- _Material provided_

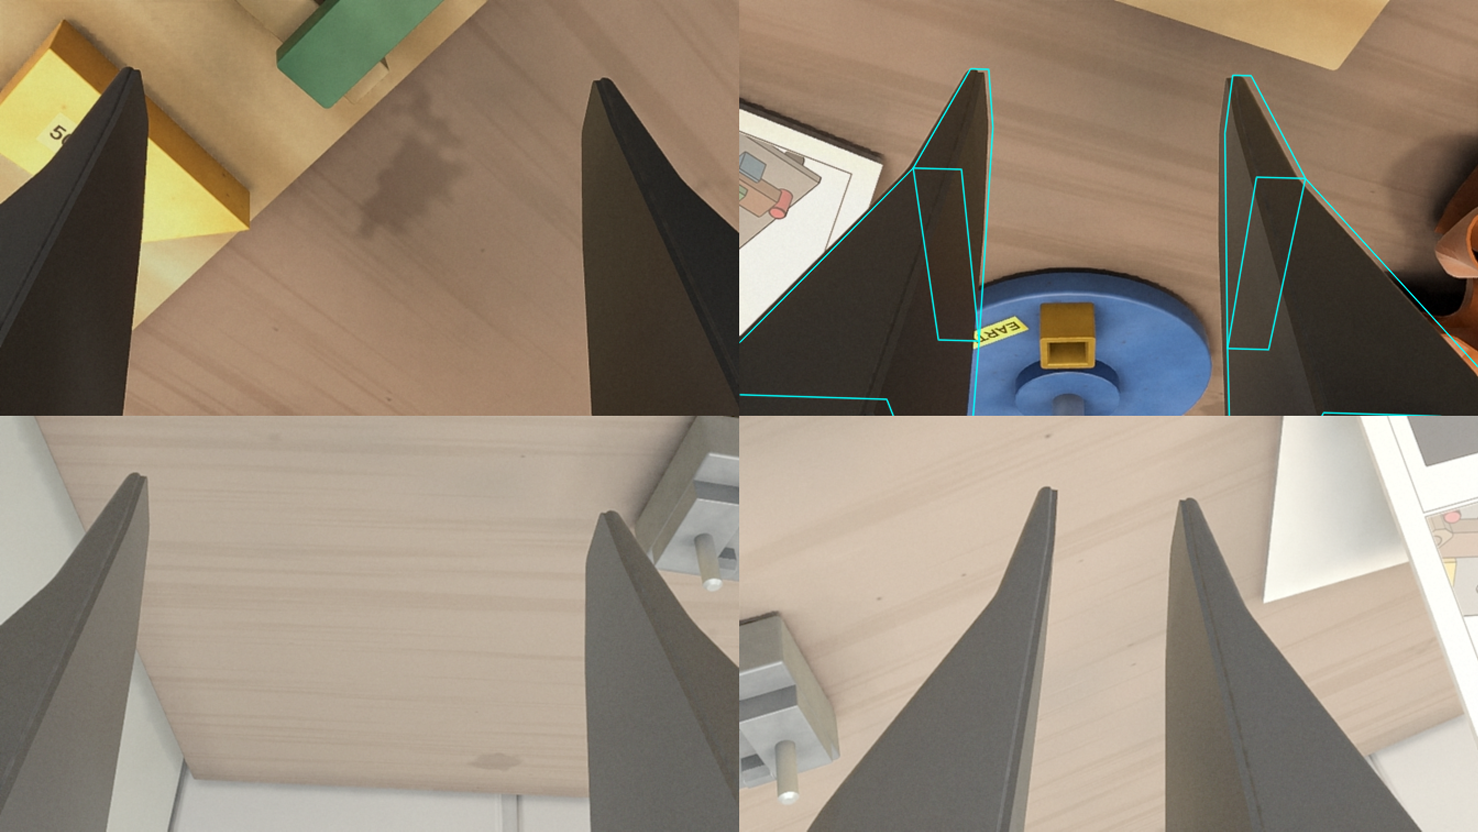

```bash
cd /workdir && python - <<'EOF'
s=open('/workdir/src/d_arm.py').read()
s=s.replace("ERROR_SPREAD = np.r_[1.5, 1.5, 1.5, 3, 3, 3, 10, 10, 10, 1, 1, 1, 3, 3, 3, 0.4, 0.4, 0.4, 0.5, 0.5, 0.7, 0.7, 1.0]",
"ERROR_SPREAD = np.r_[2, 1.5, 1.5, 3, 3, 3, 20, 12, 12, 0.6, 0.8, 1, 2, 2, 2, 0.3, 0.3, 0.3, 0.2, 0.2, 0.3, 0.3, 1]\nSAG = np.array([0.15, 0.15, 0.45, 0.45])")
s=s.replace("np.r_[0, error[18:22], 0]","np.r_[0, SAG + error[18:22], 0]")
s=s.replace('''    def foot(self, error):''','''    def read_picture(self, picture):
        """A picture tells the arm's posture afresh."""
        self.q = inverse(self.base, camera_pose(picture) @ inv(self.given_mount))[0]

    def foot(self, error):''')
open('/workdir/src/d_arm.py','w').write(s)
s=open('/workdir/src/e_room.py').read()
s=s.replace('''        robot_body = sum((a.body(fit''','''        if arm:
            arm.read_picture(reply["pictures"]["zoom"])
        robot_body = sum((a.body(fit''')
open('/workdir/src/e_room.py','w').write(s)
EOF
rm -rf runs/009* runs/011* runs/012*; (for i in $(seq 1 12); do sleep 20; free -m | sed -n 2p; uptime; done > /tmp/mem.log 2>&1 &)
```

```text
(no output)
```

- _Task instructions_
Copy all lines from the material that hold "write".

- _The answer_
open('/workdir/src/d_arm.py','w').write(s)
open('/workdir/src/e_room.py','w').write(s)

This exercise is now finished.